Nan Goldin’s 2001 slide installation Heartbeat comprises 245 portraits of ‘couples and lovers’ – four different couples caressing and making love to one another. English composer John Tavener has composed a Kyrie eleison especially for Heartbeat, which is performed by the Icelandic singer Björk. In its totality, the installation forms an intense ode to love.
Nan Goldin (Washington, 1953) has been working on a highly intimate atmospheric portrait of friends and acquaintances from her direct surroundings since the late 1960s. The photographer concentrates on nightlife – extravagantly dressed men and women, gays, transvestites and transsexuals, drug addicts and AIDS patients. She photographs them in their most private moments: sitting on the toilet, lying in bath, drunk, masturbating, copulating, crying, dying.
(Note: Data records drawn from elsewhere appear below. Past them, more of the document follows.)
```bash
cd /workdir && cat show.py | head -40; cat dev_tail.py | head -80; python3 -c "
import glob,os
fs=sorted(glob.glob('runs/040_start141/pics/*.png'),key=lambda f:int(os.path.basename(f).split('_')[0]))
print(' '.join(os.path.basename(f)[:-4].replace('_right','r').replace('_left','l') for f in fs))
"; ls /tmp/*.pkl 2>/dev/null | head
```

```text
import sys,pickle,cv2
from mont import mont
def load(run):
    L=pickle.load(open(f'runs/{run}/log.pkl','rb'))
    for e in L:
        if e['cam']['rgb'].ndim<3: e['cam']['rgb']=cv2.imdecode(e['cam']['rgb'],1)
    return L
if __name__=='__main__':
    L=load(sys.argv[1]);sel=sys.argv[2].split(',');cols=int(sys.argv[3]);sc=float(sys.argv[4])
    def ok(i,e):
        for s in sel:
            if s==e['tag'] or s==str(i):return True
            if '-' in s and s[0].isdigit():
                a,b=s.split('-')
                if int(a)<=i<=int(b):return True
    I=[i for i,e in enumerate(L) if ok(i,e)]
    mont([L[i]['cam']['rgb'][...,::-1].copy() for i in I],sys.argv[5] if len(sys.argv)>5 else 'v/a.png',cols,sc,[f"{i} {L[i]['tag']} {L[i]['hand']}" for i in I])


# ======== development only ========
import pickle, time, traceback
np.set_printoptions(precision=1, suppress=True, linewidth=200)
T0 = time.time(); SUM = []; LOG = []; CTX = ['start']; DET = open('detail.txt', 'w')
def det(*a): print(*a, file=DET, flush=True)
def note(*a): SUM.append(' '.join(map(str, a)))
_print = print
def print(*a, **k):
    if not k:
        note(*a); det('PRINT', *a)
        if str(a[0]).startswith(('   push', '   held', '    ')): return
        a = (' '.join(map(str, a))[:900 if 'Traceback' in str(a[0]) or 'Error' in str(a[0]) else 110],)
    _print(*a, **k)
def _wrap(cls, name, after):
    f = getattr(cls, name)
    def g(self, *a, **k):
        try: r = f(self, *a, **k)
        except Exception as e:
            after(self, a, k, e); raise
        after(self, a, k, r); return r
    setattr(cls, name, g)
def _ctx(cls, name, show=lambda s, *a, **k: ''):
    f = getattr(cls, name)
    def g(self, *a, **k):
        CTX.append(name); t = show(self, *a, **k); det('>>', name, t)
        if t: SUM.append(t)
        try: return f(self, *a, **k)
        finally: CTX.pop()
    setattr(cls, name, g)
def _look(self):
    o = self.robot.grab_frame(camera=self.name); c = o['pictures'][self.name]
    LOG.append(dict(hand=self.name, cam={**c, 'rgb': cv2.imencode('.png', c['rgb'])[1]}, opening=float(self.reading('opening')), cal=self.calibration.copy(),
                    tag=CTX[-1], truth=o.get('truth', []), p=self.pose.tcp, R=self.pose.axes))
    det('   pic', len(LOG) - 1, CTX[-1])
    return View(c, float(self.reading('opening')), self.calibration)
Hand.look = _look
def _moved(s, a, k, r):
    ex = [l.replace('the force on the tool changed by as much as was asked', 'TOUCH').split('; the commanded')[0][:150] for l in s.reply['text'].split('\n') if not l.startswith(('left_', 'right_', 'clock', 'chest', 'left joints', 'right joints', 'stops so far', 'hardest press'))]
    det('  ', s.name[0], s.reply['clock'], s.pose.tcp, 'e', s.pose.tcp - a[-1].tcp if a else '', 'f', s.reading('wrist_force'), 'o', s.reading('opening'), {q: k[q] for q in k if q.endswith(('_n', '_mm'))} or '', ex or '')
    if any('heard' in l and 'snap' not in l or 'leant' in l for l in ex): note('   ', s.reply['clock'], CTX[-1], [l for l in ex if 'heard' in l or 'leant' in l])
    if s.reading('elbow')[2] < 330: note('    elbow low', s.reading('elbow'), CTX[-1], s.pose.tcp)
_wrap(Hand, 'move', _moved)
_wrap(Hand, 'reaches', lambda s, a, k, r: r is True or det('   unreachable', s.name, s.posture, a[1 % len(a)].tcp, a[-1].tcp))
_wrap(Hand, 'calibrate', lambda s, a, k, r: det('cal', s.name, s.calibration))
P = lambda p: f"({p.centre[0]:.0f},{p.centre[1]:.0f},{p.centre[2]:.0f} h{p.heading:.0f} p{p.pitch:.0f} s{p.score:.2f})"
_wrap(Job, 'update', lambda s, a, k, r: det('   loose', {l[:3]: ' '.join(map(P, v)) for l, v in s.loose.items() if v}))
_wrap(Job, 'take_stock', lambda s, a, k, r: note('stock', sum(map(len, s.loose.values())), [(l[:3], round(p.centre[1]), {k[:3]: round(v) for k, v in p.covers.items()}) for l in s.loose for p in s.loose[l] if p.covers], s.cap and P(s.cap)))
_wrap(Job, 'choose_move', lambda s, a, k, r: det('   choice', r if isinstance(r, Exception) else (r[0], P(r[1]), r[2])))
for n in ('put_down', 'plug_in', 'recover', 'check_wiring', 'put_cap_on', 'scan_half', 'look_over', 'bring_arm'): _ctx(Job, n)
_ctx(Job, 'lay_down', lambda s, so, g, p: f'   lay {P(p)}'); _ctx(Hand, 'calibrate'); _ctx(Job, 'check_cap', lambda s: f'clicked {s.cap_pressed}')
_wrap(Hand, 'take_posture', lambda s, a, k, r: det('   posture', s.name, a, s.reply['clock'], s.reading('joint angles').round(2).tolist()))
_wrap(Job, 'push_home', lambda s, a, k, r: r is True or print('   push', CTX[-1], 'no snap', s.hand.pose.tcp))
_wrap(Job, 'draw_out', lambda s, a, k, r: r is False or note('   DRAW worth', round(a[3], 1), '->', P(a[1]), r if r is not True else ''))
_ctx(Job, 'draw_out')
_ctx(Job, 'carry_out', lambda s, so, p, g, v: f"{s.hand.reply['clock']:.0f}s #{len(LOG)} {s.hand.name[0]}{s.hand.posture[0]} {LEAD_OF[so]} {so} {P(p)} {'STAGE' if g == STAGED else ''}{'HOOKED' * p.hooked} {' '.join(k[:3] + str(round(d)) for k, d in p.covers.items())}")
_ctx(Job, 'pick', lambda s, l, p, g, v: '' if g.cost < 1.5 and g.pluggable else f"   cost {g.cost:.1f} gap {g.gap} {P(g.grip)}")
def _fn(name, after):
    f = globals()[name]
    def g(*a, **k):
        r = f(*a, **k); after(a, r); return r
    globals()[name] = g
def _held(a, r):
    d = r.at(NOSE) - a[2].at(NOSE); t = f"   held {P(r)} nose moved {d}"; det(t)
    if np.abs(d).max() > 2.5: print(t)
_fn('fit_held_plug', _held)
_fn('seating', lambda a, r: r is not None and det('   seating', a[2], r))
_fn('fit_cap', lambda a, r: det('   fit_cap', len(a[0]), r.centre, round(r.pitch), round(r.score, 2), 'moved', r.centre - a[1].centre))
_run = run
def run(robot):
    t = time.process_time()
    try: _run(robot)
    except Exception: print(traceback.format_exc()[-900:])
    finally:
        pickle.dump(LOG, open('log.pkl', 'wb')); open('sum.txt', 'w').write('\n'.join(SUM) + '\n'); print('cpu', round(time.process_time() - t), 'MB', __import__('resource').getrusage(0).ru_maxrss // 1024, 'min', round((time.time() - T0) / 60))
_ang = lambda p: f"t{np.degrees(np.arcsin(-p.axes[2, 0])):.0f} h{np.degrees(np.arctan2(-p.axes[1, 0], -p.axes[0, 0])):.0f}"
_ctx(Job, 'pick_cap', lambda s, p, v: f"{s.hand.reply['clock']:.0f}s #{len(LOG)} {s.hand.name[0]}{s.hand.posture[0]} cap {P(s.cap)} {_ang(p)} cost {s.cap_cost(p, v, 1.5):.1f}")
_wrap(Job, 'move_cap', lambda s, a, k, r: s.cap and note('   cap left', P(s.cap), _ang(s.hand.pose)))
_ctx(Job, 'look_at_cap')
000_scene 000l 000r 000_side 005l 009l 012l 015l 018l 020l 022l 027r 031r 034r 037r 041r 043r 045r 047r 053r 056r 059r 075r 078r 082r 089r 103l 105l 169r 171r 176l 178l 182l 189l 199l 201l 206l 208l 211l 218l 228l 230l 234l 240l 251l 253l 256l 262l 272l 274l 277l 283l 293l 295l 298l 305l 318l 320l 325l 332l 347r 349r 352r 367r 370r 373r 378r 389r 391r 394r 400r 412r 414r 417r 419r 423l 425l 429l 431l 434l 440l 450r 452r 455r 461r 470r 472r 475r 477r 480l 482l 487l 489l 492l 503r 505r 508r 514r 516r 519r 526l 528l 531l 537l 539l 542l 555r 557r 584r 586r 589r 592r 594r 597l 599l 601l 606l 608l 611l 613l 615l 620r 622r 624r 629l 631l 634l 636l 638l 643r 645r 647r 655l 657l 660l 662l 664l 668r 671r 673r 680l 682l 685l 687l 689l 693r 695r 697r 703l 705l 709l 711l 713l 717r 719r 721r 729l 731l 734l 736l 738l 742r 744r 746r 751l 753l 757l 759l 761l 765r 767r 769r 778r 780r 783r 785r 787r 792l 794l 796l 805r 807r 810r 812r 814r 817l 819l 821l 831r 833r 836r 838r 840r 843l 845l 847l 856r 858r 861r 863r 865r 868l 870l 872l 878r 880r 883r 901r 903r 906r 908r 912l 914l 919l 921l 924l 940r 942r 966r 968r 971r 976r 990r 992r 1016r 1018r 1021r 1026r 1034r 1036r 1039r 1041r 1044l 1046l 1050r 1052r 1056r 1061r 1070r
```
No one poses; nothing is staged; Goldin gives no directions. Everything is a direct result of the moment itself.
Where as death, disease, addiction and despair pervade Goldin’s earlier production, her recent works are characterised by life, hope, passion and love. As the artist herself explains: “My old work was concerned with people’s behaviour, but in recent years I’ve become more interested in their inner life; their relationship with themselves and with me. I’m interested in the spiritual now. I reflect what I see and feel. Maybe this allows me to temporarily break through the glass wall that exists between us and the world around us.” Heartbeat shows a new focus in the artist’s oeuvre – a perspective that seems almost entirely at odds with the raw images of her older work, but which is no less intense in its effect.